2010-05-13 Thread Robert Baer
And try this (which seems to leave us with type=2) and is listed in 
?quantile as Discontinuous sample quantile types 1, 2, and 3

quantile(1:101, c(1,3)/4, type=2)

25% 75%
26  76


David,

try this:

fivenum(1:101)
quantile(1:101, c(1,3)/4, type=5)

 -Peter

On 2010-05-13 8:55, David Winsemius wrote:


On May 13, 2010, at 10:25 AM, Robert Baer wrote:


Hi Peter,

You're absolutely correct! The description for 'range' in 'boxplot'
help file is a little bit confusing by using the words interquartile
range. I think it should be changed to the length of the box to be
exact and consistent with those in the help file for boxplot.stats.

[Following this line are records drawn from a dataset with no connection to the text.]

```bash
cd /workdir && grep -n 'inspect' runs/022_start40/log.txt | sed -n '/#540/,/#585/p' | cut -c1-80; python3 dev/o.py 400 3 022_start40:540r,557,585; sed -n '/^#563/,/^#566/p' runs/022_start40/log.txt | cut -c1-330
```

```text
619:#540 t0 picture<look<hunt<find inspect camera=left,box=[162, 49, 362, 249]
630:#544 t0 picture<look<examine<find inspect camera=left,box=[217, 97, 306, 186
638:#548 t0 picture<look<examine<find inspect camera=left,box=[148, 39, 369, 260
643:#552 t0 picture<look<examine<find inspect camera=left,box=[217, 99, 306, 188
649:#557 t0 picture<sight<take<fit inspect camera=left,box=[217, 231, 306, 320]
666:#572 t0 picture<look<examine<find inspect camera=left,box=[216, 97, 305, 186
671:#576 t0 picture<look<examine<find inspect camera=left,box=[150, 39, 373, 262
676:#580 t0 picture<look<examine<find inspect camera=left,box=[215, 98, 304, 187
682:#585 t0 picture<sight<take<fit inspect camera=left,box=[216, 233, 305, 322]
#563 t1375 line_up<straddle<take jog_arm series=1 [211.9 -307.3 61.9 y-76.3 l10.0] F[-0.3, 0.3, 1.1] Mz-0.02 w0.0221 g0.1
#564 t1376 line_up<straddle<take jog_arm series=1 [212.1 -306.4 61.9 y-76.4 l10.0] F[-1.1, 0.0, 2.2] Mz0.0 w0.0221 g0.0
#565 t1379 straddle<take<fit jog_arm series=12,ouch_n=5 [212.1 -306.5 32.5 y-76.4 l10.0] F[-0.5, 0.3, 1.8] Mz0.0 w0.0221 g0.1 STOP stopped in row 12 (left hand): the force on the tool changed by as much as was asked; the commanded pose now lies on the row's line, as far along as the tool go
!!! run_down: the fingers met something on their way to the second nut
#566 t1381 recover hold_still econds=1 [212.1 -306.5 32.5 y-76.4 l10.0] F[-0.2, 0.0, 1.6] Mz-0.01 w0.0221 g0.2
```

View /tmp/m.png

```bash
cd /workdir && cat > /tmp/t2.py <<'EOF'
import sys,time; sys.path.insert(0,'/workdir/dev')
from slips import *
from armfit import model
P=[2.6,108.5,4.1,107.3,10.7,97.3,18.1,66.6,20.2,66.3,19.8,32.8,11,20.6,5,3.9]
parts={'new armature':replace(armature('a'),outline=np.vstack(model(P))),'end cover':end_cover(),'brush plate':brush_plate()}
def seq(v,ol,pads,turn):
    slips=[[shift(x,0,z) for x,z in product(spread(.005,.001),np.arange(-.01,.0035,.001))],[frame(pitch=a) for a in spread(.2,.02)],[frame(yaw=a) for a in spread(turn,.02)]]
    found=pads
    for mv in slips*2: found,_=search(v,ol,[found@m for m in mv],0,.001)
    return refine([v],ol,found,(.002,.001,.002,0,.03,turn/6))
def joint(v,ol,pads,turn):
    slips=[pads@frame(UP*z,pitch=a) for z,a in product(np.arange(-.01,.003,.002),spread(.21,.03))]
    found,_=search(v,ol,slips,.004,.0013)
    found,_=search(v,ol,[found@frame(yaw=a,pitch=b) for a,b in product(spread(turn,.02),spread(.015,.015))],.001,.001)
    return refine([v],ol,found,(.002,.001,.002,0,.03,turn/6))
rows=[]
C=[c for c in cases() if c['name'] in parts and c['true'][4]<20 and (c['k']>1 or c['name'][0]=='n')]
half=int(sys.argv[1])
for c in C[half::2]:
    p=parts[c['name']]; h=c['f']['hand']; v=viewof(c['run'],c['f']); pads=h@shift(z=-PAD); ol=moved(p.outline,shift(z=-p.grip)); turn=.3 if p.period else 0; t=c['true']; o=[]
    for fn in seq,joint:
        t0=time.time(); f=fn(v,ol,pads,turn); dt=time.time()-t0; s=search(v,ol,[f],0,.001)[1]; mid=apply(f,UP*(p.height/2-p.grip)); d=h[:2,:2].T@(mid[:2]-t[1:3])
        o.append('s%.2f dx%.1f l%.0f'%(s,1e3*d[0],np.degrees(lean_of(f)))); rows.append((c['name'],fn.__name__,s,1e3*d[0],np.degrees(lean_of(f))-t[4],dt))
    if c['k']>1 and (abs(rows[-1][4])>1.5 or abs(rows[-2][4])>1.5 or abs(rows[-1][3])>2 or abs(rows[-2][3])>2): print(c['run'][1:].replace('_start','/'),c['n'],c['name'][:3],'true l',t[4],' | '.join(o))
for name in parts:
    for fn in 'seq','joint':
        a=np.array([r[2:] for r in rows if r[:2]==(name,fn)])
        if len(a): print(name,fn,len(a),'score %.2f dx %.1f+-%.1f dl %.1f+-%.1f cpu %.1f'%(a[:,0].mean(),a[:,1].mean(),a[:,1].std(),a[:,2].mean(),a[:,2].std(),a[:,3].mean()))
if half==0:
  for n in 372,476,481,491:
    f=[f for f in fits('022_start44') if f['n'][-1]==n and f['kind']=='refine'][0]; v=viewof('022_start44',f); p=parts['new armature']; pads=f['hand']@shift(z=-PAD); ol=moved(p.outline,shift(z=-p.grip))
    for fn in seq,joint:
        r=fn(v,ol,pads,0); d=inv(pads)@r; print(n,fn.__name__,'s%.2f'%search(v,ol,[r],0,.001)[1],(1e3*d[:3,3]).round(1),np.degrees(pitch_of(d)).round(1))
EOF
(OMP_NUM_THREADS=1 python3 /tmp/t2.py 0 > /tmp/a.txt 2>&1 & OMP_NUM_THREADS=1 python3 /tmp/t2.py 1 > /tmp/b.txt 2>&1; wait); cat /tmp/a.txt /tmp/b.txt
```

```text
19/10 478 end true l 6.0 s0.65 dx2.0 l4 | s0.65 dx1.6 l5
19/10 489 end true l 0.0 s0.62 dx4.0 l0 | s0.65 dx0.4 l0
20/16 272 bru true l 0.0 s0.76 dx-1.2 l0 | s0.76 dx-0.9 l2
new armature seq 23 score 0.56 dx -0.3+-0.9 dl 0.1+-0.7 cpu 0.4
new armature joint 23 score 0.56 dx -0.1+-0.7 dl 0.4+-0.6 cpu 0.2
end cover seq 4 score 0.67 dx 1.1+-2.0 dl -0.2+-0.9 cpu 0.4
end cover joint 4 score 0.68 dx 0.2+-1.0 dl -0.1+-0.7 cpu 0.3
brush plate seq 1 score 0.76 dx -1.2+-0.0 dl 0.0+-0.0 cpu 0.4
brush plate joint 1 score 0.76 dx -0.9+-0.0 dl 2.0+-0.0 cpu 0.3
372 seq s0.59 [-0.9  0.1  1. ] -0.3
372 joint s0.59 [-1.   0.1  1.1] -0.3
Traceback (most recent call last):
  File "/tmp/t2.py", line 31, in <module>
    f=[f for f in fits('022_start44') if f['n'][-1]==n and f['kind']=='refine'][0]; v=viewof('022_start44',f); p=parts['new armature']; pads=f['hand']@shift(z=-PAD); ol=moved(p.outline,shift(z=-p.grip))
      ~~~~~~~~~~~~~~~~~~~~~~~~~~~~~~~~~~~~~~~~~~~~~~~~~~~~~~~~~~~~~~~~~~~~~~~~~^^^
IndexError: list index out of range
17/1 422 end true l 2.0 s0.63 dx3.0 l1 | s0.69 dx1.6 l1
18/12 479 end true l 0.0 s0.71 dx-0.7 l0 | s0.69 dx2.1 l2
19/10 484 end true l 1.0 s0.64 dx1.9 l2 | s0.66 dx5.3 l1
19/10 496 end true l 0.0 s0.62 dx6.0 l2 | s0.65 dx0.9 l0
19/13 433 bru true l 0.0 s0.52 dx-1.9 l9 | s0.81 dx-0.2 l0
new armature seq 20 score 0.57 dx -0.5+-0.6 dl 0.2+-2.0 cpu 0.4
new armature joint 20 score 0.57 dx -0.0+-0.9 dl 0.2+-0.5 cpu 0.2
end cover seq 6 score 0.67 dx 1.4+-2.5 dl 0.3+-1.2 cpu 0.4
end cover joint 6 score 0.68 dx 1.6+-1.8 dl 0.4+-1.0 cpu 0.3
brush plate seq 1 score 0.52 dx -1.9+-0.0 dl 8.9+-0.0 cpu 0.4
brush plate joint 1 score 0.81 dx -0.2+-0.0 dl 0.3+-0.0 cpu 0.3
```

The issue is probably that there are multiple ways (9 to be exact) of
defining quantiles in R. See 'type= ' arguement for ?quantile. The
quantile function uses type=7 by default which matches the quantile
definition used by S-Plus(?), but differs from that used by SPSS.
Doesn't fivenum essentially use the equivalent of a different type= 
arguement (maybe 2 or 5) in constructing the hinges?

It seems perfectly reasonable to talk about 'length of box' (or 'box
height' depending how you display the boxplot), but aren't the hinges
simply Q1 and Q3 defined by one of the possible quartile definitions
(as Peter points out the one used by fivenum)? The box height does not
necesarily match the distance produced by IQR() which also seems to
use the equivalent of quantile(..., type=7), but it is still an IQR,
is it not?

Quantiles apparantly can be defined in more than one acceptable way
(sort of like dealing with ties in rank statistics). The OP seemed to
want an exact explanation of the wiskers, and I think Peter has
pointed us at the definition of quartiles used by fivenum, as opposed
to the default used with quantile(..., type=7).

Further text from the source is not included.